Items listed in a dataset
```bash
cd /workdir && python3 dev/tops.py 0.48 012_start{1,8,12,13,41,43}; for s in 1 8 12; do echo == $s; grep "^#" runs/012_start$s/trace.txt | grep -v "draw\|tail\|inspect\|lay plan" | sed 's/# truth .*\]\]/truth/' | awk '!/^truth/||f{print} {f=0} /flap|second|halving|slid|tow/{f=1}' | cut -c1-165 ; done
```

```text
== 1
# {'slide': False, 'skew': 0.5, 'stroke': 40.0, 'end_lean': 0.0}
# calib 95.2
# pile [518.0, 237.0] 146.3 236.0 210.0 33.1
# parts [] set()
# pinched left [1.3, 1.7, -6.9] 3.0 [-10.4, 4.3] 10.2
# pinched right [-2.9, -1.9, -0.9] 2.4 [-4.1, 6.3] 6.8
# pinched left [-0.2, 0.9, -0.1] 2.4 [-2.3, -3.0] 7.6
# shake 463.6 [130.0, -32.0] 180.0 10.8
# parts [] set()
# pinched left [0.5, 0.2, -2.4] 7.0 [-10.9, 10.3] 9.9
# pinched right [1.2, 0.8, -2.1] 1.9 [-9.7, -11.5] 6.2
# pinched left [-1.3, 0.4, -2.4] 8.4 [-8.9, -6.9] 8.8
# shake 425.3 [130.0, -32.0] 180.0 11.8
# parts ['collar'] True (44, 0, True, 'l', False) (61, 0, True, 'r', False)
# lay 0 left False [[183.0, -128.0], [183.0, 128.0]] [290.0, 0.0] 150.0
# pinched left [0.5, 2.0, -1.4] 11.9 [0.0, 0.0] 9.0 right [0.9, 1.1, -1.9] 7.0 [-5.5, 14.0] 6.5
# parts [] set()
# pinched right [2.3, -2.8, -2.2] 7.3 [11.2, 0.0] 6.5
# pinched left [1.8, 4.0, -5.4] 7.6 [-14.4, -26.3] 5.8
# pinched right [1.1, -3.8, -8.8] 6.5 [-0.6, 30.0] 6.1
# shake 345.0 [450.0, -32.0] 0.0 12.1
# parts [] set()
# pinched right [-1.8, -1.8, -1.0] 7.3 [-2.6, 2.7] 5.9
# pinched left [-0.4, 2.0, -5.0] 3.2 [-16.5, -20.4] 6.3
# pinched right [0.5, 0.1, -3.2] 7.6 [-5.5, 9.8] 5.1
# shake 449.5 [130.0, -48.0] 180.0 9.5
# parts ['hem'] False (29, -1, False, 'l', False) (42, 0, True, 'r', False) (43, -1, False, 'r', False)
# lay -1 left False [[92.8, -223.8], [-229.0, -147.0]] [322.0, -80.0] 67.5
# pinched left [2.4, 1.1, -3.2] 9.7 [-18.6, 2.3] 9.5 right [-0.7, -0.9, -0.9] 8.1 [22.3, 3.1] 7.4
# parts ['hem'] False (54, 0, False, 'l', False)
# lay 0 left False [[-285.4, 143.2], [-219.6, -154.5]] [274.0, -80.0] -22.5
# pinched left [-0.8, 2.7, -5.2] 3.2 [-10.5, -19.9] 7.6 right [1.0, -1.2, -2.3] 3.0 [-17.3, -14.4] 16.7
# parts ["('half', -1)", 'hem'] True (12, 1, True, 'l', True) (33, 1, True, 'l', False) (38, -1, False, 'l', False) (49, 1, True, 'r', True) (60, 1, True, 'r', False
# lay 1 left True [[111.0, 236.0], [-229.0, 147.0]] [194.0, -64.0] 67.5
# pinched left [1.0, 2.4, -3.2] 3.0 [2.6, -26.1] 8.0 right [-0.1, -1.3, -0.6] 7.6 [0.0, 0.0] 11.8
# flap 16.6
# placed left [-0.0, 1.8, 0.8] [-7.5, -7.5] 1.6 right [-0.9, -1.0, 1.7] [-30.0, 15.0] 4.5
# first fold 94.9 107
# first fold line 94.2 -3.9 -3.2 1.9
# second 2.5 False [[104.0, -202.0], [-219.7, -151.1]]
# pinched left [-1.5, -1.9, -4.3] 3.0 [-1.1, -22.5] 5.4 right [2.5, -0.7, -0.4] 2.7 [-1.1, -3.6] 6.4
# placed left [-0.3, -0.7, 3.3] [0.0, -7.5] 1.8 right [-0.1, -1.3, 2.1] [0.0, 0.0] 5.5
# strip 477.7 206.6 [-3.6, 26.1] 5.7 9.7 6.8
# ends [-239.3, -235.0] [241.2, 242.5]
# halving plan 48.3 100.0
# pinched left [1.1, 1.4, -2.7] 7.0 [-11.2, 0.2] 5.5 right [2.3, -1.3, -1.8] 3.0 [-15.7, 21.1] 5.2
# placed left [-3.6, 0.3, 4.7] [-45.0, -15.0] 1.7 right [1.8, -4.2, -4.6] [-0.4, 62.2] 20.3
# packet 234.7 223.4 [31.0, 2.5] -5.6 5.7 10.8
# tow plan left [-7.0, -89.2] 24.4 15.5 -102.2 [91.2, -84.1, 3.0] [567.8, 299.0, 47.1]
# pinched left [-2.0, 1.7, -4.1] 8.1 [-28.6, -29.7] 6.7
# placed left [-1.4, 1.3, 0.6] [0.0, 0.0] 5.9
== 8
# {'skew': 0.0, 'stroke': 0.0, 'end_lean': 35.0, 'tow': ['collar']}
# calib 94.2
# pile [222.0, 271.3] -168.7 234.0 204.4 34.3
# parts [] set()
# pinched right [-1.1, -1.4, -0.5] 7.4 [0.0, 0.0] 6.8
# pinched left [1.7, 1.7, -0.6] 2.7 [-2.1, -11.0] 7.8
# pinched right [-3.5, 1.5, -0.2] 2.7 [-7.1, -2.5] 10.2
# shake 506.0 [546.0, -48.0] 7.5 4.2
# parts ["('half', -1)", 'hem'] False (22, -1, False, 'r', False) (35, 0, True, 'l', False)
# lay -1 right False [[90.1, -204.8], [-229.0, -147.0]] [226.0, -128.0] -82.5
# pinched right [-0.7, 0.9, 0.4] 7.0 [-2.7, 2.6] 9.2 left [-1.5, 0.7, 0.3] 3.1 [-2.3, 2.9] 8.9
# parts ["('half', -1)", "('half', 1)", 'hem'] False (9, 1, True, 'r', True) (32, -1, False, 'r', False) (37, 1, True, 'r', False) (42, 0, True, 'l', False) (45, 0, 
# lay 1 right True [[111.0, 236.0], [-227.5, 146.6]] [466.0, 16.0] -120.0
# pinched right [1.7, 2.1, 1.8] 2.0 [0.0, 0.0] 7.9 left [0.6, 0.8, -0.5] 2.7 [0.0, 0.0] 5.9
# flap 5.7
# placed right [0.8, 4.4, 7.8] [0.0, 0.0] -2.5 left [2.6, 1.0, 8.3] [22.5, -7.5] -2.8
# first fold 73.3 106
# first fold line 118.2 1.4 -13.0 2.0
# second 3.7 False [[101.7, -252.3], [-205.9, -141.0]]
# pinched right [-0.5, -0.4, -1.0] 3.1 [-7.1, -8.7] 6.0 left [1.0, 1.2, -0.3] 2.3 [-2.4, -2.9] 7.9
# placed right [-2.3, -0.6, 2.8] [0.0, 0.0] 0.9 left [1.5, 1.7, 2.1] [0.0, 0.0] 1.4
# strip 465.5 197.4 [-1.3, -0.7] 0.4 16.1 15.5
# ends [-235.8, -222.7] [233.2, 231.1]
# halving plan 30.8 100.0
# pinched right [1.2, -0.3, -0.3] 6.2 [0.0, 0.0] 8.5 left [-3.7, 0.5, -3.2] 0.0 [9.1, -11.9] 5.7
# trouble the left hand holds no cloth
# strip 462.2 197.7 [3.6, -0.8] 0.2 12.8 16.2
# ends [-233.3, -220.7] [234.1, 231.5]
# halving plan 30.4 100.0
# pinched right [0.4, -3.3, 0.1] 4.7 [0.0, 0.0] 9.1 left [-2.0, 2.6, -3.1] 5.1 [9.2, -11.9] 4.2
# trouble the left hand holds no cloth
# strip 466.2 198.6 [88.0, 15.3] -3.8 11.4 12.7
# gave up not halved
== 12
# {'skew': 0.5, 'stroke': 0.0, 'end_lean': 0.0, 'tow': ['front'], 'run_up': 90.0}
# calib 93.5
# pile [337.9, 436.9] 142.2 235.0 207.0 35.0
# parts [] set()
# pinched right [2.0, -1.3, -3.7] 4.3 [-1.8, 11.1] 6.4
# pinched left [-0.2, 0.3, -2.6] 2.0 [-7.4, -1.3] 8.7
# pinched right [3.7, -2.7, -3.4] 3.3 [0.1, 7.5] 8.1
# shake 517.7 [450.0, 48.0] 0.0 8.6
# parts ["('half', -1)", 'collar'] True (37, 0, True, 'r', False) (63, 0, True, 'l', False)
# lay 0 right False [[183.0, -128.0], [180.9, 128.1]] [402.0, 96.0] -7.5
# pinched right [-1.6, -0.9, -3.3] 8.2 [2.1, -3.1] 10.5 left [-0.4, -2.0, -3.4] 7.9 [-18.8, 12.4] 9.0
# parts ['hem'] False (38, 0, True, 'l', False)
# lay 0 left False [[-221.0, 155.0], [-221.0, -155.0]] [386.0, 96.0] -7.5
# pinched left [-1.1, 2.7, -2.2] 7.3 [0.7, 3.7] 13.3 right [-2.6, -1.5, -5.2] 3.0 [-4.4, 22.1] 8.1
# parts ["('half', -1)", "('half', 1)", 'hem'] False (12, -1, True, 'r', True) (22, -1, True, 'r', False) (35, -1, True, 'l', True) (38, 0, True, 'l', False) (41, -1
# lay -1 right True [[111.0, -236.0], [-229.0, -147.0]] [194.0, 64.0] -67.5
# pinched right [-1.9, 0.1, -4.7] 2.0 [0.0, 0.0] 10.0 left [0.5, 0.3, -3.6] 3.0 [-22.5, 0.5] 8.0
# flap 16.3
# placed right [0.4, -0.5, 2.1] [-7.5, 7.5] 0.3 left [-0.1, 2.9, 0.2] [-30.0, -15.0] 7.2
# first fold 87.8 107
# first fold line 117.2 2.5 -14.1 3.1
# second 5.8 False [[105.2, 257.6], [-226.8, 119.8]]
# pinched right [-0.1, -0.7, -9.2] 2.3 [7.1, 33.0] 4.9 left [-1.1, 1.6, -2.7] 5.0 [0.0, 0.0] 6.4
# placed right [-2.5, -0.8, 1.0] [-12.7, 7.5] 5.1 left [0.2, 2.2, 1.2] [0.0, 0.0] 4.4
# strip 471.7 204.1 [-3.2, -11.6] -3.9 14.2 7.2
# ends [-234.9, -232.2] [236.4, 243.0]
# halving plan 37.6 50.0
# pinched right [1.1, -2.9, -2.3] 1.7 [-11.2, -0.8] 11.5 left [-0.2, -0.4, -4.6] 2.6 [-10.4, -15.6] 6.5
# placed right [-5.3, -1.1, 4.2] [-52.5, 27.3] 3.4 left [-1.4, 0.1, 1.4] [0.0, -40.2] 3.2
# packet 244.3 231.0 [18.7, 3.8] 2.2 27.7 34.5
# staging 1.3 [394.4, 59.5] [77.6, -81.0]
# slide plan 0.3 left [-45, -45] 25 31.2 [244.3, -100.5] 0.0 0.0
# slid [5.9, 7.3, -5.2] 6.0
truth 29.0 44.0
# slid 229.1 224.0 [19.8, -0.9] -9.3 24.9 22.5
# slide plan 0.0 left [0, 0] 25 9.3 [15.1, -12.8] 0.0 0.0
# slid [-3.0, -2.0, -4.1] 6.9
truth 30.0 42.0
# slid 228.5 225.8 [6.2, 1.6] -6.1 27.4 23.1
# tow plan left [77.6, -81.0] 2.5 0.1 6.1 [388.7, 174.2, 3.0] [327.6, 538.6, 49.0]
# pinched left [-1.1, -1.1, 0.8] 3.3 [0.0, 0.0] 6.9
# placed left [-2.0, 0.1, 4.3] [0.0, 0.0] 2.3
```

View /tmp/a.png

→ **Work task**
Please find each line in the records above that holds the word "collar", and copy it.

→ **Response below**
# parts ['collar'] True (44, 0, True, 'l', False) (61, 0, True, 'r', False)
# {'skew': 0.0, 'stroke': 0.0, 'end_lean': 35.0, 'tow': ['collar']}
# parts ["('half', -1)", 'collar'] True (37, 0, True, 'r', False) (63, 0, True, 'l', False)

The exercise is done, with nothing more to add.